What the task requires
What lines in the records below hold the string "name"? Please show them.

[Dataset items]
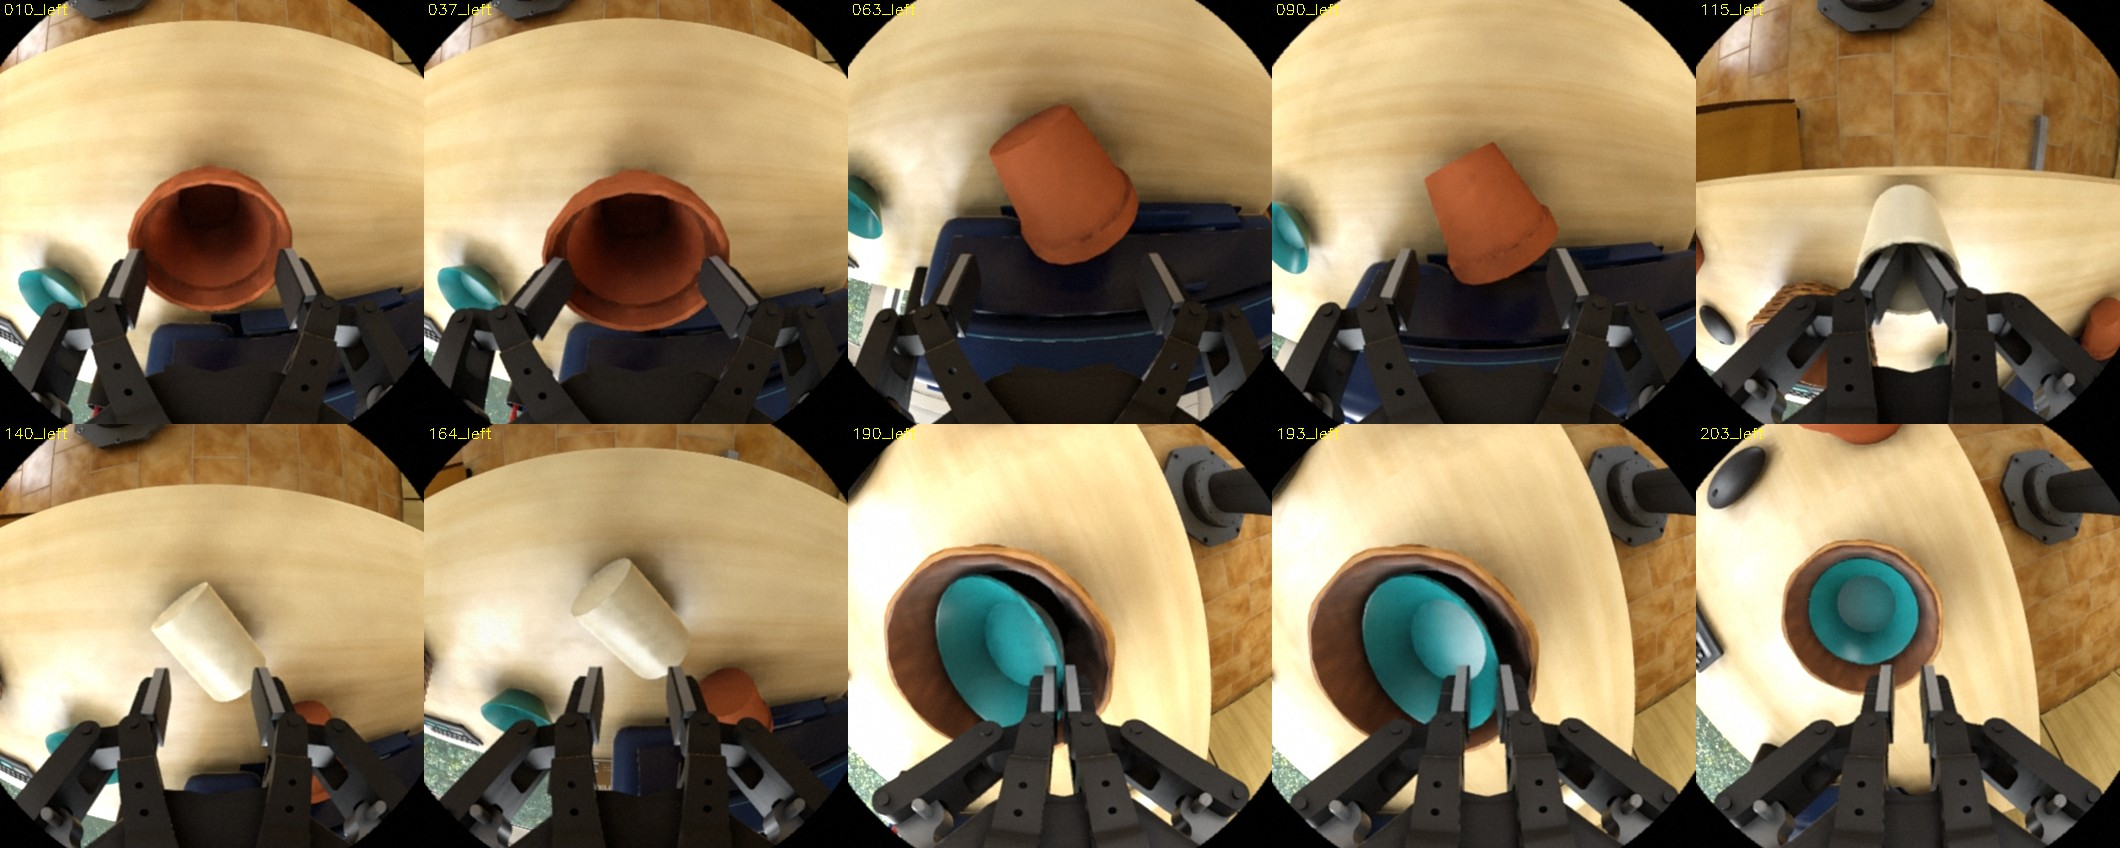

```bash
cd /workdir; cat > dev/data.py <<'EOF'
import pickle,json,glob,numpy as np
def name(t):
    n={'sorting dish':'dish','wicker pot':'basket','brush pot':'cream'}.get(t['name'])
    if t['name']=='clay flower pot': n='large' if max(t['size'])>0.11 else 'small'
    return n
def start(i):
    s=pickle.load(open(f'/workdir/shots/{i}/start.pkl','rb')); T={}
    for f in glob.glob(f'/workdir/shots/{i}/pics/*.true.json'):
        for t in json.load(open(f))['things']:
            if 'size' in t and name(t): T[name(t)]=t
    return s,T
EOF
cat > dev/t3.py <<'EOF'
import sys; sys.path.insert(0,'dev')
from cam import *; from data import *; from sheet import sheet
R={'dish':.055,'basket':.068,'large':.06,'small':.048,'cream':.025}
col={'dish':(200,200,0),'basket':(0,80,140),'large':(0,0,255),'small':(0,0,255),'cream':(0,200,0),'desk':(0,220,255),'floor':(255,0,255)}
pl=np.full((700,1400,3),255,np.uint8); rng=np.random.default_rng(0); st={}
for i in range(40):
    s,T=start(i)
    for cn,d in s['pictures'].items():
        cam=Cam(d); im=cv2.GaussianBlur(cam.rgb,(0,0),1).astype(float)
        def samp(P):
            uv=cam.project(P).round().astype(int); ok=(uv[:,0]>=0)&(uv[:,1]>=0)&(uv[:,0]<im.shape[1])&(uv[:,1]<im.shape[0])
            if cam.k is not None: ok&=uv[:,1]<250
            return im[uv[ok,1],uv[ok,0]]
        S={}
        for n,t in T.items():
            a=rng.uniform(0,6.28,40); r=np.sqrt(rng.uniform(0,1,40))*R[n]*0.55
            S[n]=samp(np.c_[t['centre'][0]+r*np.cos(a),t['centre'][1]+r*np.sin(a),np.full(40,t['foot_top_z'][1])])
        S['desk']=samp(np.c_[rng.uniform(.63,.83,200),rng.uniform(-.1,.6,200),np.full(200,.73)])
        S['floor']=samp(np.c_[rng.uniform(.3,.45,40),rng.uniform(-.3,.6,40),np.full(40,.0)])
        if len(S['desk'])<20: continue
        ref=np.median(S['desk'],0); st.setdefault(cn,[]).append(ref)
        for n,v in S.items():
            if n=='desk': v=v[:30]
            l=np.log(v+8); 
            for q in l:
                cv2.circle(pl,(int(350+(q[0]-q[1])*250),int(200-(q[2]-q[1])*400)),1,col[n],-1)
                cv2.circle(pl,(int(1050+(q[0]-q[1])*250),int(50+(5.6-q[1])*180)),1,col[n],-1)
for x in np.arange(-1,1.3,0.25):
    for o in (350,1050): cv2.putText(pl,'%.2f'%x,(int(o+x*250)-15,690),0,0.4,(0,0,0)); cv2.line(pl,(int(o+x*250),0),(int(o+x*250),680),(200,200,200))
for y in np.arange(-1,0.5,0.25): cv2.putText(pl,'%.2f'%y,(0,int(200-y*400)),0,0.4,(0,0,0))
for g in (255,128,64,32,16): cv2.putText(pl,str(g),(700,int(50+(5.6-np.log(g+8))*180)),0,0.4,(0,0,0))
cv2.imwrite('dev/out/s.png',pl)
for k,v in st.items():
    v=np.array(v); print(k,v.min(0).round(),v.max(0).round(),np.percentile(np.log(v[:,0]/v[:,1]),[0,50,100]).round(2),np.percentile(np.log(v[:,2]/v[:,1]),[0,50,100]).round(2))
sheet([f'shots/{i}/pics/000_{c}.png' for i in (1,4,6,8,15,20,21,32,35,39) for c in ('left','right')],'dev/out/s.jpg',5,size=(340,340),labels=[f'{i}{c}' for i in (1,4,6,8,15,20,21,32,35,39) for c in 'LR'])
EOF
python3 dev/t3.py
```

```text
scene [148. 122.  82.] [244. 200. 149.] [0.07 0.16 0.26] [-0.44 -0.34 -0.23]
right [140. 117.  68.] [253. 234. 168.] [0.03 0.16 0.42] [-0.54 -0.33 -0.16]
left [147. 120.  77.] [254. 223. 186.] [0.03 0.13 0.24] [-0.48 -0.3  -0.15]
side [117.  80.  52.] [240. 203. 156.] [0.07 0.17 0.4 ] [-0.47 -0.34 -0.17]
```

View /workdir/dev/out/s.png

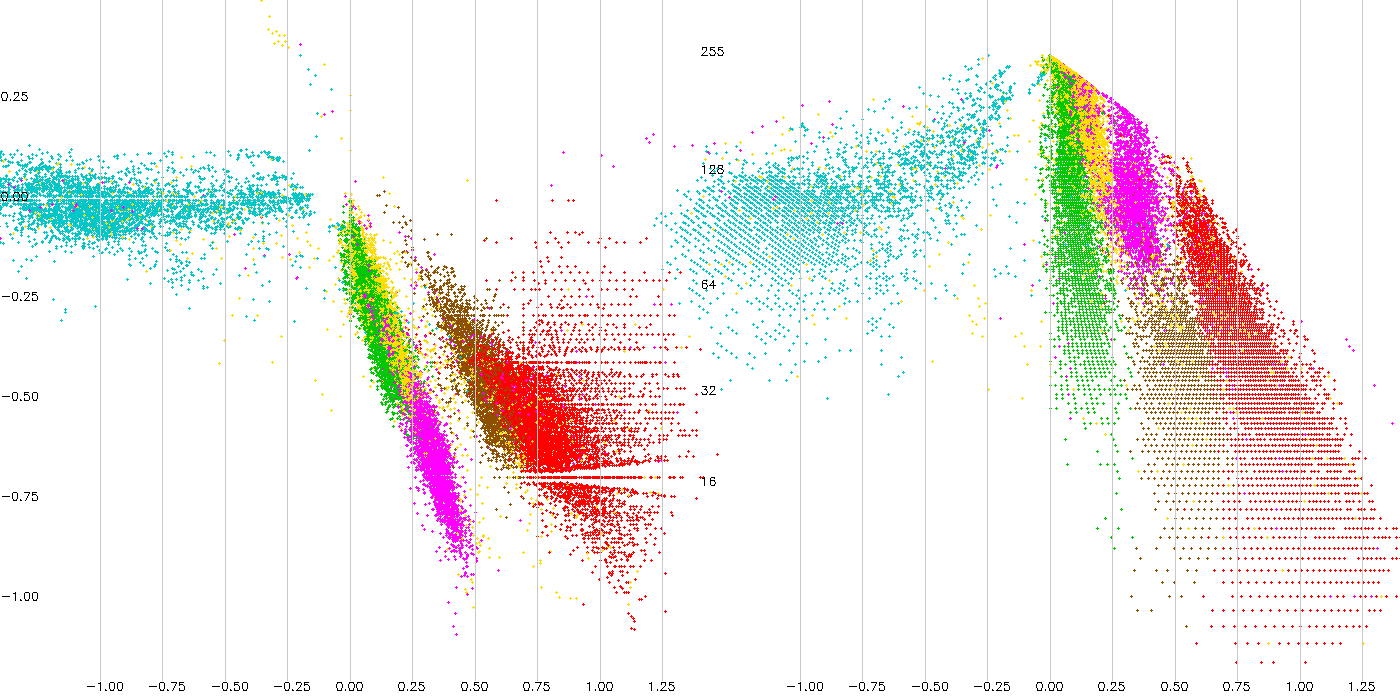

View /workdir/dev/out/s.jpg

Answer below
def name(t):
    n={'sorting dish':'dish','wicker pot':'basket','brush pot':'cream'}.get(t['name'])
    if t['name']=='clay flower pot': n='large' if max(t['size'])>0.11 else 'small'
            if 'size' in t and name(t): T[name(t)]=t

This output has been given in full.